Watching her hesitate to enter my room had to be the worst feeling I had felt the entire day. It was written all over her face though. I knew exactly what she was thinking and I wanted to reassure her but she stared at the floor like entering my room was the worst thing ever.

"I've never brought a girl to my room before," I said casually. "You were the only girl who's stepped inside my room since we were kids."

"You want me to believe that no girl, even in high school has entered your bedroom?" she asked me in disbelief.

I shook my head and she glanced inside my room. My room was nothing special. It hadn't really changed since we had been kids except the décor.

I put my hands on her shoulders and gave her a slight push, sending her stumbling into my room. She straightened and looked around the room, recognition lighting up her face. She knew it was pretty much the same. Same white washed walls, wooden study table and book shelf with books neatly stacked. A king sized bed with black and grey sheets and a small bed side table with a lamp against one wall with a floor to ceiling window on one side of it and a small entryway which led to the bathroom in front of it. In other words, my room showed nothing about my personality. No pictures, except one family picture on the table and no posters.

"Are you done analyzing my room?" I asked her politely and she turned to look at me. She shrugged and I closed the door, bolting the locks.

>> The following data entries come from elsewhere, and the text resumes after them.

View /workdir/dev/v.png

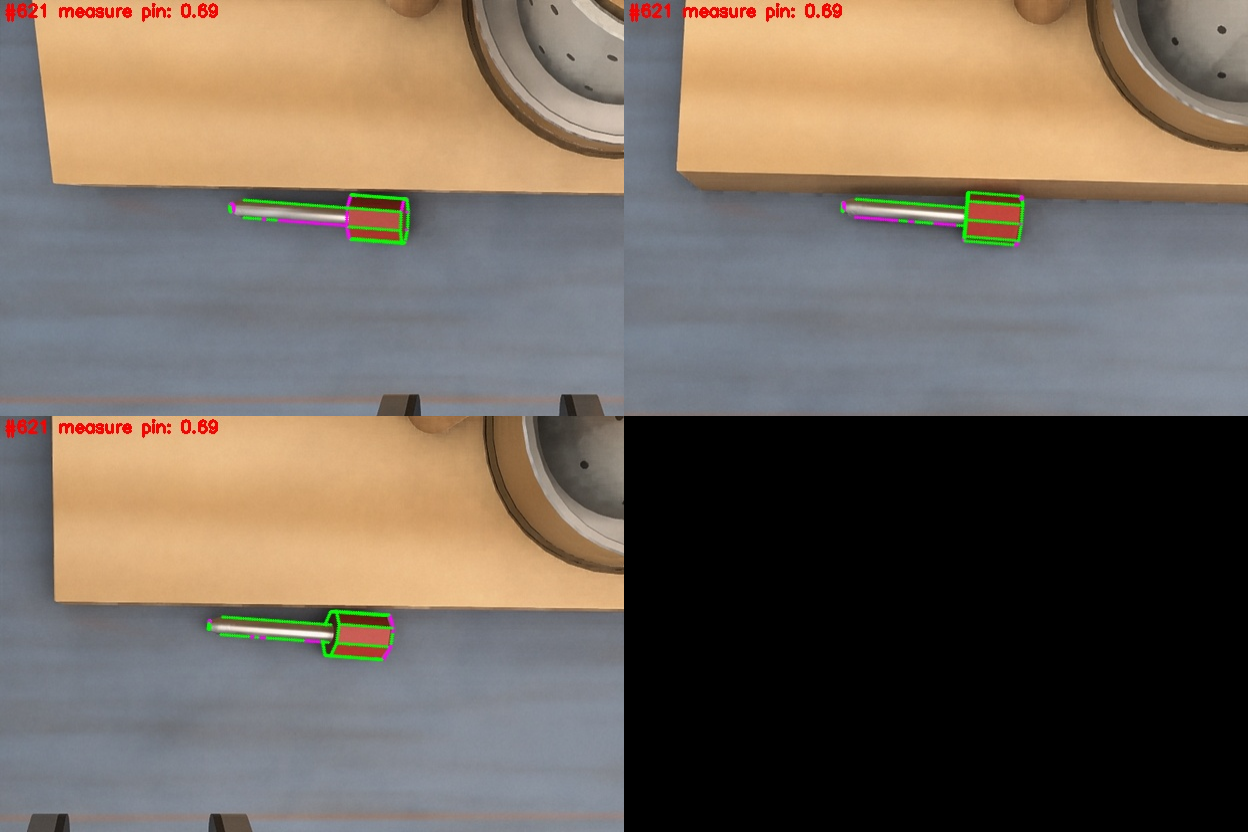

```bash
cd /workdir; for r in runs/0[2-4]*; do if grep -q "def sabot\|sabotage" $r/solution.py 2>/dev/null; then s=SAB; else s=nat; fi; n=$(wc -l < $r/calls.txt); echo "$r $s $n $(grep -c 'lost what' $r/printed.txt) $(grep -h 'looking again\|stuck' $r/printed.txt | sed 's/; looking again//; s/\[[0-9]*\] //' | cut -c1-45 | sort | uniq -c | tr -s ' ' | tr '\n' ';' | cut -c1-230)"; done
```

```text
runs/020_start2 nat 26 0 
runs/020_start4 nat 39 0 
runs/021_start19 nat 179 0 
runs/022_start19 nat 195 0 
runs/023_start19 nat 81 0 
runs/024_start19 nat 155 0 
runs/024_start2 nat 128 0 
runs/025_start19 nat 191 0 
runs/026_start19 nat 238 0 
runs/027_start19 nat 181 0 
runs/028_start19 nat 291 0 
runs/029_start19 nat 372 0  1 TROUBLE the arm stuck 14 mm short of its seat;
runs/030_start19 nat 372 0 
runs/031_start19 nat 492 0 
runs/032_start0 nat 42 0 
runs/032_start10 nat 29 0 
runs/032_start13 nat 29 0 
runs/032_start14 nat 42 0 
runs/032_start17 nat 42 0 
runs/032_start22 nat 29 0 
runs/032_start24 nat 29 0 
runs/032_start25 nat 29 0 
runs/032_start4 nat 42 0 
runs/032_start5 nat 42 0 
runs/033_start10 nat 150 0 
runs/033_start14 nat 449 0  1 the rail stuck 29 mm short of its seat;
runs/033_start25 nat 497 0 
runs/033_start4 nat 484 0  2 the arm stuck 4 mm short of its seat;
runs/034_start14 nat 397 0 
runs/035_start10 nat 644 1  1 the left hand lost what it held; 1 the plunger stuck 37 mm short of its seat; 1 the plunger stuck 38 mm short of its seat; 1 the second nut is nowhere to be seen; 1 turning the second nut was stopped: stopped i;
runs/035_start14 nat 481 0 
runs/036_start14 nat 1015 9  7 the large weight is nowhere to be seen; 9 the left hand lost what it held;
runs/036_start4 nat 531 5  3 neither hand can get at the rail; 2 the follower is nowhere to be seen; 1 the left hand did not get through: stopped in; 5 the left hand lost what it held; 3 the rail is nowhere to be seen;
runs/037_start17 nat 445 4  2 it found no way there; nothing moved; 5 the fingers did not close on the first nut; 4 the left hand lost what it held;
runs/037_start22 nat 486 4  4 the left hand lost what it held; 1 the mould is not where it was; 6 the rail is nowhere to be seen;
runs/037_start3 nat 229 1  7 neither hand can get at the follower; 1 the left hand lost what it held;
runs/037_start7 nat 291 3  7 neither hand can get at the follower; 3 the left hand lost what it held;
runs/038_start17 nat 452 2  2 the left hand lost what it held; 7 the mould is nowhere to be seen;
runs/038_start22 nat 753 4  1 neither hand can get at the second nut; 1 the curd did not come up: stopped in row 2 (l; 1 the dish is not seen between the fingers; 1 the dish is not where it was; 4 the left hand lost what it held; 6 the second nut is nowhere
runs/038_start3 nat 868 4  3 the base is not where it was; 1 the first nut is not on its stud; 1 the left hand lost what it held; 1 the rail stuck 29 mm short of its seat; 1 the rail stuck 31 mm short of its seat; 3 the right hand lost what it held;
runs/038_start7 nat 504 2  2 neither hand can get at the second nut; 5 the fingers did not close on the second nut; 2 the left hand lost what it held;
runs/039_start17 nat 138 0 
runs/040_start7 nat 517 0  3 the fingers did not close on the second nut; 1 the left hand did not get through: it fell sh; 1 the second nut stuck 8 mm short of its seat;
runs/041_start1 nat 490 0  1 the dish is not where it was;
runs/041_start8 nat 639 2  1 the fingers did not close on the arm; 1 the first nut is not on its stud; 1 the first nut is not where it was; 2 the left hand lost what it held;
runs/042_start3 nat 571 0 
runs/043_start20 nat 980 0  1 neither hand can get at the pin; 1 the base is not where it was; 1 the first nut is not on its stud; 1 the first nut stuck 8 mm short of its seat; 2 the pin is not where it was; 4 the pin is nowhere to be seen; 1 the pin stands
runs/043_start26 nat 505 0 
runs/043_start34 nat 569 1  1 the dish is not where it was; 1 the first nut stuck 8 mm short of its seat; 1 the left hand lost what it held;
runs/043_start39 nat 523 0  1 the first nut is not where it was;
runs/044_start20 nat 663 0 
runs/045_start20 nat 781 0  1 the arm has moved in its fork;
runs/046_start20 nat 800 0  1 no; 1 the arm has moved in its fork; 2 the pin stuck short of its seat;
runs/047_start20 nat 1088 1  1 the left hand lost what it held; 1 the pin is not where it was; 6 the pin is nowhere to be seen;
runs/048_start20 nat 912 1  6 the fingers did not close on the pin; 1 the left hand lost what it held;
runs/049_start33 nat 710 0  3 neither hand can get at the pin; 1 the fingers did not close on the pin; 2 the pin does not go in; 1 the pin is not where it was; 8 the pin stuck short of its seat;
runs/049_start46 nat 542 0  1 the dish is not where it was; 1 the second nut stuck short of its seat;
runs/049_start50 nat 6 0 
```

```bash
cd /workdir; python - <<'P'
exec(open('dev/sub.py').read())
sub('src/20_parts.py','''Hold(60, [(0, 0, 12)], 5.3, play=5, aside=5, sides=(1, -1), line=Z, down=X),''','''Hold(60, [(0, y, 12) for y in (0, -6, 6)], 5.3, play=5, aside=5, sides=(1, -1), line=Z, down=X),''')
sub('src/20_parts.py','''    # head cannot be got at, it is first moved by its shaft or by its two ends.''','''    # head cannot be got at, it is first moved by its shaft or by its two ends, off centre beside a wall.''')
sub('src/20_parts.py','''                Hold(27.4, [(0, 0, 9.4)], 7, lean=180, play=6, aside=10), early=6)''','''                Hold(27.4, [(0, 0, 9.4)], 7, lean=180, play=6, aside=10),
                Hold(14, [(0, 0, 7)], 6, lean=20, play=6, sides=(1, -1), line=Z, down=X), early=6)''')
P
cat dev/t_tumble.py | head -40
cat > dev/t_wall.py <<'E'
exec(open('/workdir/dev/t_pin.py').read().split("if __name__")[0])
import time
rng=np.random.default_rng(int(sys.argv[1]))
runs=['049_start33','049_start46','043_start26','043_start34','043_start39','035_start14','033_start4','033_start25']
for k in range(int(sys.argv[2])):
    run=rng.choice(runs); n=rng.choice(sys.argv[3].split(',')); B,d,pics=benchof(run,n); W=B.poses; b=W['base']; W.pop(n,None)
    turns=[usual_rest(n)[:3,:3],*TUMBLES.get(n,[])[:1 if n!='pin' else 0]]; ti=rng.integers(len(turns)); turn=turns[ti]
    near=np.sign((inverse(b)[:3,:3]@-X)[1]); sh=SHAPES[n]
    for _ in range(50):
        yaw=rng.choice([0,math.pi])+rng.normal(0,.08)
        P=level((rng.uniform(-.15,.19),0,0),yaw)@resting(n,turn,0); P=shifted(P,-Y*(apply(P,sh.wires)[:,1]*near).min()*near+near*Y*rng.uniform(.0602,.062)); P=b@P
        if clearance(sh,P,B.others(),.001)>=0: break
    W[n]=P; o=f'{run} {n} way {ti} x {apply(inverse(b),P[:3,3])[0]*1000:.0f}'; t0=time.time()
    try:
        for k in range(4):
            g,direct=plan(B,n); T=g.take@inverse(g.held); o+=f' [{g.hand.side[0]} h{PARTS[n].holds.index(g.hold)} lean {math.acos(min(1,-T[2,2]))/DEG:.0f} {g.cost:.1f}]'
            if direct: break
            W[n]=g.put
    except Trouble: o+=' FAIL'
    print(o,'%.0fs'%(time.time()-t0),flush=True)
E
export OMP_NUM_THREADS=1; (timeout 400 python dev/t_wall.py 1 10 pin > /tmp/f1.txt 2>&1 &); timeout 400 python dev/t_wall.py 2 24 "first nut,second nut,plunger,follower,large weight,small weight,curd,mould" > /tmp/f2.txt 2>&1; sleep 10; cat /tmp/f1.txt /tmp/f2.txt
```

"My room doesn't have a lock," she said softly and I chuckled.

"I fixed it on myself," I told her. "Mom hated locks on the door but after she...left, I wanted to be alone and I wanted my privacy so I fixed it on myself."

Her eyes widened and she nodded but I couldn't hold back anymore. The need for her had grown too much over the years and even more so over this summer where I had used every ounce of energy to stay away from her.

"Can I kiss you now?" I asked jokingly and to my surprise, she blushed nervously before sitting on my bed. "Stop being cute. I can't hold back."

"I didn't ask you to," she said, her voice almost a whisper but I heard it so I pushed her onto my bed until she was flush against my sheets.

She let out a little gasp as her head hit my soft bedding and I climbed onto her, my knees beside her thighs, straddling her into place. She looked up at me, the tension melting away from her body as I covered her mouth with mine. Her lips had to be the softest lips I had ever kissed and her mouth tasted sweet and warm. I touched her cheek, her soft and silky skin warm against my touch.

She slowly ran her hand through my hair until it settled on the back of my neck, pulling me closer and deepening the kiss. That was enough of a welcome that I needed.

She fisted the sides of my t-shirt, pulling me closer and I smiled against her lips. I ran my hands up and down her body, making her arch her back, pressing her chest against mine. She tugged on my t-shirt and I knew she wanted to go further but was she ready?

I sat back and pulled my t-shirt over my head in one swift move, discarding it on the floor. She stared at my chest and I wondered whether she was taking in the tattoo or my scar. Her eyes were sad as she traced the length of my scar with on finger. I closed my eyes, unable to watch the sadness in her eyes turn to pity. I opened my eyes when she dropped her hand to my pecs, tracing patters all over my chest. I felt a little light headed and my heart raced in my chest, unlike it had ever before with any other girl. I tried to take in deep breaths to calm myself down and my racing heart but I couldn't. I needed her – no, I wanted her.